Abstract Detail

Nº613/762 - Recurrent natural hybridisation in Mediterranean Cyclamen: towards a conservation strategy for sites of ongoing evolution
Format: ORAL
Authors
Emmanuele Farris1, Jordi Lpez-Pujol2, Alfredo Maccioni1, Guillaume Papuga3, Virginie Pons4, Alfonso Susanna2, John D. Thompson4, Roser Vilatersana2
Affiliations
1 University of Sassari, Sassari, Italy; 2 Institut Botanic de Barcelona (IBB, CSIC-CMCNB), Barcelona, Spain; 3 University of Montpellier, Montpellier, France; 4 Centre d’Ecologie Fonctionnelle et Evolutive-CNRS, Montpellier, France
Abstract
Homoploid hybridisation gives rise to new lineages having the same chromosome numbers as parental species. Therefore the reproductive isolation of hybrid individuals from parental ones is complex and slow. Moreover, homoploid hybrids act as a bridge between the two parental species, favoring introgression events among them. These often combined processes form hybrid zones where homoploid hybrid populations and introgressed parental populations coexist. This is the case for the western Mediterranean Cyclamen subgenus Psilanthum, composed of two closely related allopatric taxa (Cyclamen repandum and C. balearicum). Cyclamen repandum is a geographically widespread taxon (central Mediterranean Basin), whereas the second is endemic to the Balearic Islands and the south of France west of the Rhne valley. In 2002, three small populations of C. balearicum, C. repandum and bicoloured flowers were discovered in northern Corsica. These populations grow on limestone outcrops in a disjunct, until then unknown, peripheral part of the distribution of the endemic species and in an ecologically marginal area for the widespread species. Further, based on floral traits and genetic variability, it was highlighted that bicoloured floral types in these populations were of homoploid hybrid origin. Later a wide hybrid zone was discovered in north-western Sardinia, where bicoloured floral types dominate in hybrid populations, revealing a more advanced hybridisation process compared to Corsican populations.

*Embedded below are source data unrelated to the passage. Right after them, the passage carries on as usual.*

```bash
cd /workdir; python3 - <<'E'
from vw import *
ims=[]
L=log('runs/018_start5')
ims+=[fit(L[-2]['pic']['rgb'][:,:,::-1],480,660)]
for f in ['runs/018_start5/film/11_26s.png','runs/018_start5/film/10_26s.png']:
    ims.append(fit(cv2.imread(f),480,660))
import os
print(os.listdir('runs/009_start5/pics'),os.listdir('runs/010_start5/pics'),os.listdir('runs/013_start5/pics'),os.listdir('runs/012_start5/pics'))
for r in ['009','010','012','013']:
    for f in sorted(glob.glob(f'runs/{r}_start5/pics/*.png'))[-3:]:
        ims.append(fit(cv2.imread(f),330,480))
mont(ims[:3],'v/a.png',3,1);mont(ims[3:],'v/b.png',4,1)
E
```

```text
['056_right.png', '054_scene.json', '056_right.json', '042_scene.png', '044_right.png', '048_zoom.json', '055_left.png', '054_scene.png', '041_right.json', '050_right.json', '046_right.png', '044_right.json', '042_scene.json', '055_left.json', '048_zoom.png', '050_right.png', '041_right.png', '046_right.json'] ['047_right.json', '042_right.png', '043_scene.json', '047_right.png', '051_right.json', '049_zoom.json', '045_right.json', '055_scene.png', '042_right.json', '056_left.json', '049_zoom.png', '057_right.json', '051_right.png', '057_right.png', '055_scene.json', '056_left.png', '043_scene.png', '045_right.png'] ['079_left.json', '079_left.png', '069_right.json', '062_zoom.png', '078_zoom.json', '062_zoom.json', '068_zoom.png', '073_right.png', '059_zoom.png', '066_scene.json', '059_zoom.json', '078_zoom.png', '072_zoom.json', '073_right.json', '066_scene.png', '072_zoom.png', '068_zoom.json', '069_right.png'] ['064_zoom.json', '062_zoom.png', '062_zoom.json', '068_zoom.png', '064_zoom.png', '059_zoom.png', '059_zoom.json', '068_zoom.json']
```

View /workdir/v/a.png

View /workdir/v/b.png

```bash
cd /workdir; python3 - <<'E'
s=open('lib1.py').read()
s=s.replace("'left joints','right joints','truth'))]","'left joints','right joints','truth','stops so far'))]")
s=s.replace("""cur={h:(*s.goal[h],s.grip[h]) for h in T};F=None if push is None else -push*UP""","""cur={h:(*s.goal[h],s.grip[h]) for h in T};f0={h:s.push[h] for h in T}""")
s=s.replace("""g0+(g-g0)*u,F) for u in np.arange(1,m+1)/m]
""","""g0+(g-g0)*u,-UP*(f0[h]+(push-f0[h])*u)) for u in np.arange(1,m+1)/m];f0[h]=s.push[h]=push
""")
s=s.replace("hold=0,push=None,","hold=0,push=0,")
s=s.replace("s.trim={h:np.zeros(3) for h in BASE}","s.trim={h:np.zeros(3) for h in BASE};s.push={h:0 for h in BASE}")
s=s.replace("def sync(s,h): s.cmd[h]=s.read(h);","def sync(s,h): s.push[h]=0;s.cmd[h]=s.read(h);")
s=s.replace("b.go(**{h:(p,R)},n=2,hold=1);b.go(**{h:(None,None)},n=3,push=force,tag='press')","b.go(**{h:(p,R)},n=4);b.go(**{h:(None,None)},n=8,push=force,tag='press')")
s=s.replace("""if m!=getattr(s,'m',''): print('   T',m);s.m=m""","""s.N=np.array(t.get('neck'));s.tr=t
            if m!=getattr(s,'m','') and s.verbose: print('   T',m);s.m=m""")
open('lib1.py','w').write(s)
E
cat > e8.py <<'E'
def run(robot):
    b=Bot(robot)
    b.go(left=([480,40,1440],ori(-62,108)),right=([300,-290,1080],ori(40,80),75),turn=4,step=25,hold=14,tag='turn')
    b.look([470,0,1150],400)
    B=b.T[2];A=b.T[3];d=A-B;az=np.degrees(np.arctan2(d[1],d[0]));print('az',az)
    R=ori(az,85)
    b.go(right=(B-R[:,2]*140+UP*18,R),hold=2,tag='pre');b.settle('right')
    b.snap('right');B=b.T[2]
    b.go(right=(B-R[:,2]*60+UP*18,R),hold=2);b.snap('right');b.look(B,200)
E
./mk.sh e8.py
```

Recent findings showed that the cpDNA of all floral types in Sardinian populations is of C. balearicum rather than C. repandum, highlighting a bi-directional asymmetric introgression. These findings emphasise the need for precise comprehension of ongoing hybridisation processes to plan appropriate conservation strategies. These should include both small areas with incipient hybridisation events (like in Corsica) and wide hybrid zones where reticulate introgression among parental and hybrid lineages is the prevailing process on wide spatial scales (like in Sardinia).